Üst safra kanalında iki tip sinir demeti etiketlenir, düzensiz ve yoğun bir sinir ağı oluşturan ve safra yolu üzerinde ve içinde yapışkan bir şekilde uzanan ince sinir demetleri ve safra yolu yüzeyine paralel olarak dağılmış daha kalın sinir demetleri. Ortak safra kanalının mavi neopren lateks ile ve damarların beyaz neopren lateks ile etiketlenmesi, koledok kanalının sonundaki ince sinir liflerinin ve duodenal papilla bölgesinin görüntülenmesini sağlar. Bu prosedürü denemeden önce, tüm sürecin tamamlanması iki ila üç hafta gerektirdiğinden, deneylerin her biri için zaman çizelgesini oynatmaya dikkat edin.
Çözeltileri değiştirirken numuneye zarar vermemek için, numuneyi forseps ile çıkarmak yerine her zaman çözeltileri dökün. Bu videoyu izledikten sonra, bu tekniği çeşitli iç organlardaki bir dizi sinirin etiketlenmesine uygulayabilmelisiniz.

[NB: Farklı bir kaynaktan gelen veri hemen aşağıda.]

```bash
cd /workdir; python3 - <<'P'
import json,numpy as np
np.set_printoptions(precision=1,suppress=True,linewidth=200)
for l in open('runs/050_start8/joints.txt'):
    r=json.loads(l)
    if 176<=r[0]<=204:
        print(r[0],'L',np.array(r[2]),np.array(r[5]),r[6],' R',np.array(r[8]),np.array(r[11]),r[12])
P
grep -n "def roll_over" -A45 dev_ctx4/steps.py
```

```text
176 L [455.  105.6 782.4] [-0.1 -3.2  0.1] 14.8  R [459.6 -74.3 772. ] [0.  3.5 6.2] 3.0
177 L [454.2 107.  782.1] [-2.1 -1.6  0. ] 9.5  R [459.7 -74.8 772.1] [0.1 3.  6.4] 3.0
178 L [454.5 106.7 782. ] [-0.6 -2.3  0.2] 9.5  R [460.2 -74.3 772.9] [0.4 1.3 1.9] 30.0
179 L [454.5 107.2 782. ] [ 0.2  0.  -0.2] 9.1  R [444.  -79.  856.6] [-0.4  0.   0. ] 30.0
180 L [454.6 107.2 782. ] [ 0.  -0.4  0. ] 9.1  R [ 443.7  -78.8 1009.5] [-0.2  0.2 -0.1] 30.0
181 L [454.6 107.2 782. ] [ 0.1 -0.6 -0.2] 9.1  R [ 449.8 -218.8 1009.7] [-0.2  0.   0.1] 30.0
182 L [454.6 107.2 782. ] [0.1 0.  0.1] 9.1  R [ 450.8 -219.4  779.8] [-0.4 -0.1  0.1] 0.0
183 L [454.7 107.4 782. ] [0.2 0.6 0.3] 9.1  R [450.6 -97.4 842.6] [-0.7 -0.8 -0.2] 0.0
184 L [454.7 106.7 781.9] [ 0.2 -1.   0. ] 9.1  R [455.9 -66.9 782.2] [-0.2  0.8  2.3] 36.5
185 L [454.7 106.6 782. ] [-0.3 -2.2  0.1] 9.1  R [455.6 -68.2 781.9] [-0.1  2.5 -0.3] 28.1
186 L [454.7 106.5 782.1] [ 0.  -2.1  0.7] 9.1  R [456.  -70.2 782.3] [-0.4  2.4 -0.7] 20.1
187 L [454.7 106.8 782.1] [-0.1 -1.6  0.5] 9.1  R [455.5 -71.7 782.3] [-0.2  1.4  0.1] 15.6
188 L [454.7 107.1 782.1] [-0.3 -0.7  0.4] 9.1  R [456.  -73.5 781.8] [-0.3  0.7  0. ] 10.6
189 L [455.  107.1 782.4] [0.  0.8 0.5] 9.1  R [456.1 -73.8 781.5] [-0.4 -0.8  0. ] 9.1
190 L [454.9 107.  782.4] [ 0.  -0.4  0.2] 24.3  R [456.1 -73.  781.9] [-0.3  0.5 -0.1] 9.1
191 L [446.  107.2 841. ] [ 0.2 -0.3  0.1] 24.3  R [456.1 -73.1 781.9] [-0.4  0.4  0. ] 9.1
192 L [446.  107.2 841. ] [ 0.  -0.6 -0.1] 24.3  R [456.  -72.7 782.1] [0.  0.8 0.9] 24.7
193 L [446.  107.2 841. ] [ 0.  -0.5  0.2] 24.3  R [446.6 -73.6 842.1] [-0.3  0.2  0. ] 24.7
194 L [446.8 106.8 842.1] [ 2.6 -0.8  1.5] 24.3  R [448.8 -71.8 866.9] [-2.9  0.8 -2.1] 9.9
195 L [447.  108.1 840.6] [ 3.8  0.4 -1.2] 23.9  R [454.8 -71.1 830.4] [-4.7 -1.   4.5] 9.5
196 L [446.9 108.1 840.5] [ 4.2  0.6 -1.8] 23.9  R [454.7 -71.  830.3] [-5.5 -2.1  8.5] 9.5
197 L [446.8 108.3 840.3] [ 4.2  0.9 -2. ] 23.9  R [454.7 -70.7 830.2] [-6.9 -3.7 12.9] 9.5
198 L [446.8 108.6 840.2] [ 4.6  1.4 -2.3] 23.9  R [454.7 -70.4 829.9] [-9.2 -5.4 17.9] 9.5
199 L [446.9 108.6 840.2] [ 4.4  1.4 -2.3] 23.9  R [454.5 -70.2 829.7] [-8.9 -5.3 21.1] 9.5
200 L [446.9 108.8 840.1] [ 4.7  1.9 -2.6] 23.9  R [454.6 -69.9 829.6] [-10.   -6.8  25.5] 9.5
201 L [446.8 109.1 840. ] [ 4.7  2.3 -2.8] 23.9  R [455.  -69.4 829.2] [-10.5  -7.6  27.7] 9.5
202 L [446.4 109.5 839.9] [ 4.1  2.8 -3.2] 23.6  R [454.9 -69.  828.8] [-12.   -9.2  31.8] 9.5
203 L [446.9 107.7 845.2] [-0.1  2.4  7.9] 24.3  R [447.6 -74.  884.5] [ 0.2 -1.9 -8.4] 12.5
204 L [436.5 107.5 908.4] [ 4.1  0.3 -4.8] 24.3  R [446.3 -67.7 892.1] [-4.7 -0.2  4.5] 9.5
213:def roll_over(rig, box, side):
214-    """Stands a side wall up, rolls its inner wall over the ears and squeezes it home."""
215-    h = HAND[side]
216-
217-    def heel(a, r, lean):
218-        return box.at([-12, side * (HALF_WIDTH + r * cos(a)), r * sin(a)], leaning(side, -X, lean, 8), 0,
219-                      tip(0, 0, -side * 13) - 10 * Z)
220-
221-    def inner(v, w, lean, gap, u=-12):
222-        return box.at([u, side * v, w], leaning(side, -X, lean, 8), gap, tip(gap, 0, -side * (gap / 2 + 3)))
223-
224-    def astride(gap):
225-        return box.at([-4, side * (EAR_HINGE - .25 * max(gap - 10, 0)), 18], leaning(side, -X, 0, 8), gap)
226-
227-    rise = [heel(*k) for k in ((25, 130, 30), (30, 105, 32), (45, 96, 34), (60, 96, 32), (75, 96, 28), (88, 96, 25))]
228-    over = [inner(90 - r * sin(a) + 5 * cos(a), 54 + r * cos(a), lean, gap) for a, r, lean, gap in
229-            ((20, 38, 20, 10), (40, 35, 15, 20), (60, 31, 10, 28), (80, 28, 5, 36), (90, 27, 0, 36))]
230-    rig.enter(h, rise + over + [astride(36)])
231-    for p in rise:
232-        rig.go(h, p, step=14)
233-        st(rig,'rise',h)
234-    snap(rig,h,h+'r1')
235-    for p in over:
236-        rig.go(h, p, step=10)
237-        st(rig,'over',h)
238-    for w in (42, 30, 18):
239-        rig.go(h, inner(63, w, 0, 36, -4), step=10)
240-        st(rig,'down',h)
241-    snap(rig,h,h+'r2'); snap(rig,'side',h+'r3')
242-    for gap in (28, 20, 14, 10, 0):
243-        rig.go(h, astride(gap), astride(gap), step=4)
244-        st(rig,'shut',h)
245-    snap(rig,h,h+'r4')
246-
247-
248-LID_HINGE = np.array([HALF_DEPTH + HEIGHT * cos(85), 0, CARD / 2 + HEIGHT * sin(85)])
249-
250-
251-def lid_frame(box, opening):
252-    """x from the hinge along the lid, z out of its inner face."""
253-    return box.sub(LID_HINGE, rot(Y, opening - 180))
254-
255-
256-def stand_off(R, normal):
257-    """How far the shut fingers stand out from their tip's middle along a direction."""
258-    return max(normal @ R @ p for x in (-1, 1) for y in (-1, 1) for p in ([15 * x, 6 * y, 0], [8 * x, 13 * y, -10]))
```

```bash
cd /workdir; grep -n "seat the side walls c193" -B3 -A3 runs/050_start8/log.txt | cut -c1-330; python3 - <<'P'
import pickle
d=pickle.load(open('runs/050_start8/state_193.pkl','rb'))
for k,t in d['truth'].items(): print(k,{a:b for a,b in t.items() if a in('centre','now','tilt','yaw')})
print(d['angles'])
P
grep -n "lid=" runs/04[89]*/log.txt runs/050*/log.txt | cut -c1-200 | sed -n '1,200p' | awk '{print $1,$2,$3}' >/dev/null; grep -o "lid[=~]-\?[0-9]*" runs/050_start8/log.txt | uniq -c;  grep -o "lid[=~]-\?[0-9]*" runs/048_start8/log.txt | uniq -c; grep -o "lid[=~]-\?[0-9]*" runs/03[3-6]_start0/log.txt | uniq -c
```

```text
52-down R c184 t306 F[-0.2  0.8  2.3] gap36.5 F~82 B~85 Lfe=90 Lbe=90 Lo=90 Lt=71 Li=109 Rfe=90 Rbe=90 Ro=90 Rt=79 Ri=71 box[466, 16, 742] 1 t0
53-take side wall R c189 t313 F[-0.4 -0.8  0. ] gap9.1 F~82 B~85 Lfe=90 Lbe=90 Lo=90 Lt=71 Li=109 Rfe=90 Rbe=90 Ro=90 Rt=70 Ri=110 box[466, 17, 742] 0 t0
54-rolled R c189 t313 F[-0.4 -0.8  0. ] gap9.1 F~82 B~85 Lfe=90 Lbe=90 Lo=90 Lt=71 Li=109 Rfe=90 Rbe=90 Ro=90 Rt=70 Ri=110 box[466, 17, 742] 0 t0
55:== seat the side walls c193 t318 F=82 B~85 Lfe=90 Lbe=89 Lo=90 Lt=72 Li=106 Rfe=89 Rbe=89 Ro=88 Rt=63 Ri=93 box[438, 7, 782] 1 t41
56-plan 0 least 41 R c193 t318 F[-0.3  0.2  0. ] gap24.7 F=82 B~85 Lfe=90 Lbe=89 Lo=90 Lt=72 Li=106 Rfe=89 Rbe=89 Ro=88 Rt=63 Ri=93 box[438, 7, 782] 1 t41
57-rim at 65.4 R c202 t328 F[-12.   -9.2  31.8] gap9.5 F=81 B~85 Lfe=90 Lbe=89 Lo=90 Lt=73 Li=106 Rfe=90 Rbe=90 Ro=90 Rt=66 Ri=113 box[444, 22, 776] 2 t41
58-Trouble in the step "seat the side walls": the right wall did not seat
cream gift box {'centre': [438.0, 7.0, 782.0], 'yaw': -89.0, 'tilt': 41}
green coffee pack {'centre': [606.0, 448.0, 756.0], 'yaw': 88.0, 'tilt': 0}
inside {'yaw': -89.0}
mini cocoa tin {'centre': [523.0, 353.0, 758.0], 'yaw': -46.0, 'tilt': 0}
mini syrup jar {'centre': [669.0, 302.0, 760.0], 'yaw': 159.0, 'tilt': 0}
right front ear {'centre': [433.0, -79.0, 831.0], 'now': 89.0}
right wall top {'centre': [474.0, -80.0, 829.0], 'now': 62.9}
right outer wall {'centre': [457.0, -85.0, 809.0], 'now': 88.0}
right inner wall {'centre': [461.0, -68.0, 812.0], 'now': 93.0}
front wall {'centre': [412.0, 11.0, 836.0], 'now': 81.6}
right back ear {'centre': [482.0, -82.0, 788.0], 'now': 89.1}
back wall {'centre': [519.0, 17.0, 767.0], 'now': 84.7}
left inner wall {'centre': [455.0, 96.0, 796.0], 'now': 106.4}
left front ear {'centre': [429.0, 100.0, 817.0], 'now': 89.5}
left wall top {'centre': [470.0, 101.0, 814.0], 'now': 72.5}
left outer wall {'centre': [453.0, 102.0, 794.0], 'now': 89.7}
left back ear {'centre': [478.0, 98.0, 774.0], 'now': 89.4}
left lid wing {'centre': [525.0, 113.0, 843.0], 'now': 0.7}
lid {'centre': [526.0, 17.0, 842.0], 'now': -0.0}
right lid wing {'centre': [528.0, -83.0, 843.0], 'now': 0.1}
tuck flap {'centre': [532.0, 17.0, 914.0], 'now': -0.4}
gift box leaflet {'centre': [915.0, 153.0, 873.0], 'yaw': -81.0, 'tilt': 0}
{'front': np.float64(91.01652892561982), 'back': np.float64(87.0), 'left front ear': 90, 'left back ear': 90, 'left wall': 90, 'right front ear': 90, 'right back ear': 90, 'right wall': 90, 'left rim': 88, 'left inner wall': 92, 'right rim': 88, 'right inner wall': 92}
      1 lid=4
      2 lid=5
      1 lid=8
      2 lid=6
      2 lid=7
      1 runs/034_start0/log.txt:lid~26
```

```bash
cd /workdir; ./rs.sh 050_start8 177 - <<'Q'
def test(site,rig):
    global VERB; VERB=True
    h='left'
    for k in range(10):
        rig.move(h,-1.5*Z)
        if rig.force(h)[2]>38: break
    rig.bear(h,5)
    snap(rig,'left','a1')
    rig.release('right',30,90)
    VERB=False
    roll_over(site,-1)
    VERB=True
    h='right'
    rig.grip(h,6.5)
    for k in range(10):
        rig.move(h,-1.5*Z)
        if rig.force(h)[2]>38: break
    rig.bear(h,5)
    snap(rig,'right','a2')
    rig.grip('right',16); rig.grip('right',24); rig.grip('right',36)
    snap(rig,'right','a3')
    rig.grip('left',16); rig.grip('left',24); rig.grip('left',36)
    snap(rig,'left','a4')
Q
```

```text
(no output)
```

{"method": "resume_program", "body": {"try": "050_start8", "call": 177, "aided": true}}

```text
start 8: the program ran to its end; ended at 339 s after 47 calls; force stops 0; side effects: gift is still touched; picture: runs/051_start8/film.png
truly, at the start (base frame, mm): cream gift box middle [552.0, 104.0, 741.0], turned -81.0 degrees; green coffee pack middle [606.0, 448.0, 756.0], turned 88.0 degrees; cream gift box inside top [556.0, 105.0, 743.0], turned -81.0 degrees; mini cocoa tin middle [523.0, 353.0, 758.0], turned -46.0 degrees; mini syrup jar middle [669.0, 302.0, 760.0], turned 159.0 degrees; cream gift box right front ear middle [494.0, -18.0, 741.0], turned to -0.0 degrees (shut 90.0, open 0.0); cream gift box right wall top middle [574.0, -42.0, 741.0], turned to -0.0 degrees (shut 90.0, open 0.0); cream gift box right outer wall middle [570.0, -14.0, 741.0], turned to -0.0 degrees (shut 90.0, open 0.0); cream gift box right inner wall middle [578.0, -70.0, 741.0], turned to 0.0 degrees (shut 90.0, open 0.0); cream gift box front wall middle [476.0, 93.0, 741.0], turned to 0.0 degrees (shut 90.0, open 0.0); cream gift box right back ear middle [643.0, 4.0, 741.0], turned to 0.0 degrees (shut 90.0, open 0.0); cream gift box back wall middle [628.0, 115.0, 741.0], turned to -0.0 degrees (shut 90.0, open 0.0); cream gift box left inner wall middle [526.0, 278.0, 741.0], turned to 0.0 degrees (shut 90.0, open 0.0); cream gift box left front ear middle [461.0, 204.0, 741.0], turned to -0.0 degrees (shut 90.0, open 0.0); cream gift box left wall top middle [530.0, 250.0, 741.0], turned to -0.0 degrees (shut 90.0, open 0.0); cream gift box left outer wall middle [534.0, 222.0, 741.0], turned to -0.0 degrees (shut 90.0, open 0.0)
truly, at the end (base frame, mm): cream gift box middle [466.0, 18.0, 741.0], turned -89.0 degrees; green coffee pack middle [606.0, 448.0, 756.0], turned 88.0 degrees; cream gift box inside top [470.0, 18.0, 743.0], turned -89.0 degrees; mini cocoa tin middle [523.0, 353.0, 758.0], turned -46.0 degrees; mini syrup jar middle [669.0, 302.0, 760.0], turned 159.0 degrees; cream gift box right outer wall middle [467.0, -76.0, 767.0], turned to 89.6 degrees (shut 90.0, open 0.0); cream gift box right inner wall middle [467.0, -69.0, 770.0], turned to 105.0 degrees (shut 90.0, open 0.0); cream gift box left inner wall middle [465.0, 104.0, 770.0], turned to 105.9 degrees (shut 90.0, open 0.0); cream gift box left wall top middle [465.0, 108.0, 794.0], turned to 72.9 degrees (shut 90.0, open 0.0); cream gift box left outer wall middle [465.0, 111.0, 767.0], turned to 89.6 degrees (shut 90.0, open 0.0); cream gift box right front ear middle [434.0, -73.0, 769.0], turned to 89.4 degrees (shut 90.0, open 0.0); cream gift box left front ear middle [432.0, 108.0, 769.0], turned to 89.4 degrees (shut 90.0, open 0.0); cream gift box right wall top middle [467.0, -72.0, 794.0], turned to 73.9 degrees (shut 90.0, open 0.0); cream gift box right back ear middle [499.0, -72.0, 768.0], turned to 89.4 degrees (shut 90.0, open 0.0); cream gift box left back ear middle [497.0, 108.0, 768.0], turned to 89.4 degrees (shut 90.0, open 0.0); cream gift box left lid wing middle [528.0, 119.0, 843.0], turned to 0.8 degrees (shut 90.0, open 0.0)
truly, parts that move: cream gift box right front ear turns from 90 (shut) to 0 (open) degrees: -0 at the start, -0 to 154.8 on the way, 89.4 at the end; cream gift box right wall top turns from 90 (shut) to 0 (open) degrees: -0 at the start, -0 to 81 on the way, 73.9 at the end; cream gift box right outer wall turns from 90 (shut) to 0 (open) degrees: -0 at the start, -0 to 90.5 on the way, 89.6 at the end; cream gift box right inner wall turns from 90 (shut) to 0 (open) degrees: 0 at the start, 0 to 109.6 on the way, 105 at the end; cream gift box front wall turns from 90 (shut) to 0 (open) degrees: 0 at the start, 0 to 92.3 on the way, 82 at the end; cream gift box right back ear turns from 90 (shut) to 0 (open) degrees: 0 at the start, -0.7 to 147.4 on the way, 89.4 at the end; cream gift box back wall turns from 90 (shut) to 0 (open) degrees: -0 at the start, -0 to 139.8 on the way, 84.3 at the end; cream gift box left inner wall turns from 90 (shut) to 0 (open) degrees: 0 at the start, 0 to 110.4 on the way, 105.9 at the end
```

View the full transcript and gain access to thousands of scientific videos
Bu makale, Suncus murinus'un ekstrahepatik biliyer sistemlerindeki nörofilament protein ekspresyonunu görselleştirmek için tüm montaj immünohistokimyasal bir yaklaşım sunmaktadır. Bu yöntem, iç organlarda, özellikle küçük veya düzensiz olanlarda sinir dağılımının analizini sağlar.